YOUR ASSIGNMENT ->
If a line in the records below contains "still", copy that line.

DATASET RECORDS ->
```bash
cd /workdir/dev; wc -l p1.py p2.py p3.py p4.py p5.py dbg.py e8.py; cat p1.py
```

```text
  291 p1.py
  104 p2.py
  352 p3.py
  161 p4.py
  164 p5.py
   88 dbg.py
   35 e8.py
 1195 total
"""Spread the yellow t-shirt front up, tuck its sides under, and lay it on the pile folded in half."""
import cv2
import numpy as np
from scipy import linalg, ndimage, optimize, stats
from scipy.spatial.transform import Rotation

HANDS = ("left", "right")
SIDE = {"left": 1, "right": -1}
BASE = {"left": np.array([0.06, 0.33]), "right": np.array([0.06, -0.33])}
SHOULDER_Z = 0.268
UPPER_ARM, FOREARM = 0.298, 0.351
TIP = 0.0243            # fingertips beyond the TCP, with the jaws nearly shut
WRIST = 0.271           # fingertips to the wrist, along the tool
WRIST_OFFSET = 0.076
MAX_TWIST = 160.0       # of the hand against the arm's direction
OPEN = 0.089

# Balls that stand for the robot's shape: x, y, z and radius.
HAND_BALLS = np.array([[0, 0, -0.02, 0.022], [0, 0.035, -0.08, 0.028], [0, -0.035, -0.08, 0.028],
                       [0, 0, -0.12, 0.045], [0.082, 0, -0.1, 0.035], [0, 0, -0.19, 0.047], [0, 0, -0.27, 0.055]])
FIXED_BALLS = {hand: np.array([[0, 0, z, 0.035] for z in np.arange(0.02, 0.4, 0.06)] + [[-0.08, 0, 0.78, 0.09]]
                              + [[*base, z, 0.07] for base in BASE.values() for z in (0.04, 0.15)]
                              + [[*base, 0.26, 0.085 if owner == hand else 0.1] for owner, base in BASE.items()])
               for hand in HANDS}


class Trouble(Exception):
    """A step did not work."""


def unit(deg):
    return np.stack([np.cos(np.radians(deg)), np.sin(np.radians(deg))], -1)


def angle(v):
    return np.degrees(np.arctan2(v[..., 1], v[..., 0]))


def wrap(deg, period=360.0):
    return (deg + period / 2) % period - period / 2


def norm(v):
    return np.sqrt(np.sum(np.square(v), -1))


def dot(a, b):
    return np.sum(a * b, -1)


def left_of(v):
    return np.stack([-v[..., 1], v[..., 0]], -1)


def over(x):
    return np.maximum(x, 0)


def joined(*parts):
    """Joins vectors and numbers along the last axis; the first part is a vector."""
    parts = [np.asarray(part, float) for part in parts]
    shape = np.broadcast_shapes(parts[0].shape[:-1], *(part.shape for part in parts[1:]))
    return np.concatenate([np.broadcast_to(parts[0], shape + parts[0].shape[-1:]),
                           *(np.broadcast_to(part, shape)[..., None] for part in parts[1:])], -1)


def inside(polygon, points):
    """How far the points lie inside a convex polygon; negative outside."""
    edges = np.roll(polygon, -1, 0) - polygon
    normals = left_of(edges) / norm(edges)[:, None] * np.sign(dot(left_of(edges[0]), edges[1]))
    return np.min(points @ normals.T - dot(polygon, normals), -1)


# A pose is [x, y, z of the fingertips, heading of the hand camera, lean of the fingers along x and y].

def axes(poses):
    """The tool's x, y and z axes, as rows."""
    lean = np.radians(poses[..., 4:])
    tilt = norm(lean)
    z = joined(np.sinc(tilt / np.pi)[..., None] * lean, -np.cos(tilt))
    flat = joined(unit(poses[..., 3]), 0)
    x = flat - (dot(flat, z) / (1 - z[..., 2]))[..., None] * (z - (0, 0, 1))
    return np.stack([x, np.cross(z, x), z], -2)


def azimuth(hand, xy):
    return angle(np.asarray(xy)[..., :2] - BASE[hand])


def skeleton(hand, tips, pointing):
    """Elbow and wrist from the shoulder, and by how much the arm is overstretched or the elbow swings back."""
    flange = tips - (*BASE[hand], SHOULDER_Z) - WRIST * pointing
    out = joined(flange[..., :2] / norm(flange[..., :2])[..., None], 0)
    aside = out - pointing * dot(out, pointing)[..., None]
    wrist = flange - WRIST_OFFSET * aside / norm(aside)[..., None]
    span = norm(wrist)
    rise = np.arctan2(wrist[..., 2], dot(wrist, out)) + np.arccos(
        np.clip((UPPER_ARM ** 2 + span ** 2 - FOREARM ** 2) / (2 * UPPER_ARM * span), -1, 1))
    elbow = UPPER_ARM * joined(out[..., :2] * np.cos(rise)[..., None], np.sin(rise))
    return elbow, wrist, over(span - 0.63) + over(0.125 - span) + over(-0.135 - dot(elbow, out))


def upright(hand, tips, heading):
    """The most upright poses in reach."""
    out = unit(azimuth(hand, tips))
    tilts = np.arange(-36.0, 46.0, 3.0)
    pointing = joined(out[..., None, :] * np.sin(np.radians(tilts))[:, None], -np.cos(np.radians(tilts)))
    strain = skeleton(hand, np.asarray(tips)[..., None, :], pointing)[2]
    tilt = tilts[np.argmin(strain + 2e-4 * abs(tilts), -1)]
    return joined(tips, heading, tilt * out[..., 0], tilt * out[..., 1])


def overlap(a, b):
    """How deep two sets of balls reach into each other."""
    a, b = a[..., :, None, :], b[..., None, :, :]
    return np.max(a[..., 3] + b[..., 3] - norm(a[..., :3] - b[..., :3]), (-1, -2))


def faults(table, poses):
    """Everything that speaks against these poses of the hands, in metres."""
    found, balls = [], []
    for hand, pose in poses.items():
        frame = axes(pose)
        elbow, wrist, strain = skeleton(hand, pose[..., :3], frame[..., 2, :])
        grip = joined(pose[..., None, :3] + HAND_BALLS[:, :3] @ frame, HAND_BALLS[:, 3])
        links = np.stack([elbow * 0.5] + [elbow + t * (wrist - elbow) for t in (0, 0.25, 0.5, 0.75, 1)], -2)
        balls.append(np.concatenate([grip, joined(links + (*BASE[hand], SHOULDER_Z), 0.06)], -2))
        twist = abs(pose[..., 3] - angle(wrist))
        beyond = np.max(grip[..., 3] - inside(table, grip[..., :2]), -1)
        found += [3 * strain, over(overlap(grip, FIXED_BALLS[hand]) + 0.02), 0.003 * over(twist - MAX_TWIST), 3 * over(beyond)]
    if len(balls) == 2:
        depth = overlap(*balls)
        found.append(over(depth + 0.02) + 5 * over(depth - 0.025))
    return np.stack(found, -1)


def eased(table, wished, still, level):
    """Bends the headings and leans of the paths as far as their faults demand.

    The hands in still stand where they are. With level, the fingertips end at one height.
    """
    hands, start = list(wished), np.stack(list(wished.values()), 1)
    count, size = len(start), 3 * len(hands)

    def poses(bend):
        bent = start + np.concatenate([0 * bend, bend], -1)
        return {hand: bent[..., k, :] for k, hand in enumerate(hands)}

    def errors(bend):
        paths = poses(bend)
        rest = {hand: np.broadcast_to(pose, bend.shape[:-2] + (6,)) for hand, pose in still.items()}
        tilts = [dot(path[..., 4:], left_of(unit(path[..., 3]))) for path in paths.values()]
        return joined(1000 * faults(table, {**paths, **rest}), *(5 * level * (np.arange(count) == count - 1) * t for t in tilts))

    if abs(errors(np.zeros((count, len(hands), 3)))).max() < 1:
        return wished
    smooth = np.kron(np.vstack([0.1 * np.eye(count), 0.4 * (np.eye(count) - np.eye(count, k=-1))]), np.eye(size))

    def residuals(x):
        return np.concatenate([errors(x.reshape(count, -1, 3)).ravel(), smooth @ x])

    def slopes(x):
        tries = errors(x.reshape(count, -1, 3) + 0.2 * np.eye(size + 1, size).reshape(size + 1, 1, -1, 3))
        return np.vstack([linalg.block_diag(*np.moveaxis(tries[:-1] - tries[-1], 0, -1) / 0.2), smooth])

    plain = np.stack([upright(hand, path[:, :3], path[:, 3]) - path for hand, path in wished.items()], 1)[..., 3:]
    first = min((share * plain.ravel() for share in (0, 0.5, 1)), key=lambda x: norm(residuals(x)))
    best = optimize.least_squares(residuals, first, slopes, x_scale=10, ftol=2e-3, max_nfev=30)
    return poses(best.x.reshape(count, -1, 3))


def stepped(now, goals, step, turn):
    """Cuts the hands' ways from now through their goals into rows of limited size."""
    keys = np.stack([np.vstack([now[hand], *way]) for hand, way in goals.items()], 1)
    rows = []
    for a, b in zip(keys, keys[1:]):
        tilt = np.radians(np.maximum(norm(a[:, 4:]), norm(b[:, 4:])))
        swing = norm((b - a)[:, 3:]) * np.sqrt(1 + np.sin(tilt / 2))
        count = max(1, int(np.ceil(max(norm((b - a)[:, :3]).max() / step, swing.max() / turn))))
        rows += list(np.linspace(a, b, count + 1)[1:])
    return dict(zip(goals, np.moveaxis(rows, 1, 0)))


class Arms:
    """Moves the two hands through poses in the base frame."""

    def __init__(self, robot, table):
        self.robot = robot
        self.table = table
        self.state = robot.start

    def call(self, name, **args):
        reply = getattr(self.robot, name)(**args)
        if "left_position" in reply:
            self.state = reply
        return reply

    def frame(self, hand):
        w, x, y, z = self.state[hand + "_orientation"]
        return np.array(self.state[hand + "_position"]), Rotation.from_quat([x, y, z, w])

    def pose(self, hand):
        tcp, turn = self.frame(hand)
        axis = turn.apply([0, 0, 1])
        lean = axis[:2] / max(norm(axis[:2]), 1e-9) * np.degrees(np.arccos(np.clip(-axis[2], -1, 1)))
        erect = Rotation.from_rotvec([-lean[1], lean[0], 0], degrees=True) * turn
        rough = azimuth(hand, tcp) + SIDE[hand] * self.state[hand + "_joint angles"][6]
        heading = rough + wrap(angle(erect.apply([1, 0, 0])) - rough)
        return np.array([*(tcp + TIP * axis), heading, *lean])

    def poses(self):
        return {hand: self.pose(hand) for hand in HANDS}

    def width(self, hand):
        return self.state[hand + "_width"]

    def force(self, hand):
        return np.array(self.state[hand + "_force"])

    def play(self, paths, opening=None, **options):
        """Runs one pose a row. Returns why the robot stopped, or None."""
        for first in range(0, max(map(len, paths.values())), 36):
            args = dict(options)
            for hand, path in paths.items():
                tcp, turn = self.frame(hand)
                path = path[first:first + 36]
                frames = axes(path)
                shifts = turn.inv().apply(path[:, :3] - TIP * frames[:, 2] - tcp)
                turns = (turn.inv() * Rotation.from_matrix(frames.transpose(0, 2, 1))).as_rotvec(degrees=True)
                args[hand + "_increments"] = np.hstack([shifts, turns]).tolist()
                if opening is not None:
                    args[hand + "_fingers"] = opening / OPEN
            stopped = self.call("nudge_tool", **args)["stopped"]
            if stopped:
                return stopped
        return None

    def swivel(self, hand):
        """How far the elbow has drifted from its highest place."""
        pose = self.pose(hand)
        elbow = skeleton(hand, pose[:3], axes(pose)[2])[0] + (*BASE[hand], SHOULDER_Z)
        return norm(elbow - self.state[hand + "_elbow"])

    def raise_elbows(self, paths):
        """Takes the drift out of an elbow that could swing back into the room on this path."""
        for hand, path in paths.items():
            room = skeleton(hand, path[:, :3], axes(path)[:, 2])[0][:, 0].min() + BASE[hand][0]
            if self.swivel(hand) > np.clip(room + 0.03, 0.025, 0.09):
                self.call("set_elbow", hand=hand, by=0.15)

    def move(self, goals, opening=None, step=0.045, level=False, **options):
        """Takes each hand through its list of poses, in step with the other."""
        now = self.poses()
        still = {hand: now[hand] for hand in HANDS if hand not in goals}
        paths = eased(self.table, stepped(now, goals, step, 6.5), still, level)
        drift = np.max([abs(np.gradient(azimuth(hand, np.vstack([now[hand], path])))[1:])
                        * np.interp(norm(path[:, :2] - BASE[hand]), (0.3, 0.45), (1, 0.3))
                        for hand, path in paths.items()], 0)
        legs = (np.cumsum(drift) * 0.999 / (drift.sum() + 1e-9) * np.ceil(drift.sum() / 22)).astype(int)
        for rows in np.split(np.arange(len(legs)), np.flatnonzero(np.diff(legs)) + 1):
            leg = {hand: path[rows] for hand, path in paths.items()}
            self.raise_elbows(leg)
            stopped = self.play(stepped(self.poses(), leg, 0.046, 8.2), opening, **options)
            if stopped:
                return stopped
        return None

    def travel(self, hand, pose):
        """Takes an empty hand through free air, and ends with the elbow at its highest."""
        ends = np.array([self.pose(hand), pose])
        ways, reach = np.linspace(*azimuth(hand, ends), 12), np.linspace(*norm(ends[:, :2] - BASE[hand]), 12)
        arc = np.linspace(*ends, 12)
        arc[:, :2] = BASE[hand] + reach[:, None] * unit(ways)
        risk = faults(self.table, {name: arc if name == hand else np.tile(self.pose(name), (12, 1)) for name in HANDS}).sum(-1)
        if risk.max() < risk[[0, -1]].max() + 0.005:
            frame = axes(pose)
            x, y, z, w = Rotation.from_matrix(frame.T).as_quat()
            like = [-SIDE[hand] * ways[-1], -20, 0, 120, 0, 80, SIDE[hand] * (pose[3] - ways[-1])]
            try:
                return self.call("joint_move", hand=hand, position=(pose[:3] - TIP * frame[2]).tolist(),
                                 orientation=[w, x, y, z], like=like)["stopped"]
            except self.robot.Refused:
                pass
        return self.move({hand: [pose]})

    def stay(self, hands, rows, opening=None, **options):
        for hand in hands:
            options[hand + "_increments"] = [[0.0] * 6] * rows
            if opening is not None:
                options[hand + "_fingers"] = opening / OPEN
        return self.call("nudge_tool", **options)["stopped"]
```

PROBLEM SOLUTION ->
def eased(table, wished, still, level):
    The hands in still stand where they are. With level, the fingertips end at one height.
        rest = {hand: np.broadcast_to(pose, bend.shape[:-2] + (6,)) for hand, pose in still.items()}
        still = {hand: now[hand] for hand in HANDS if hand not in goals}
        paths = eased(self.table, stepped(now, goals, step, 6.5), still, level)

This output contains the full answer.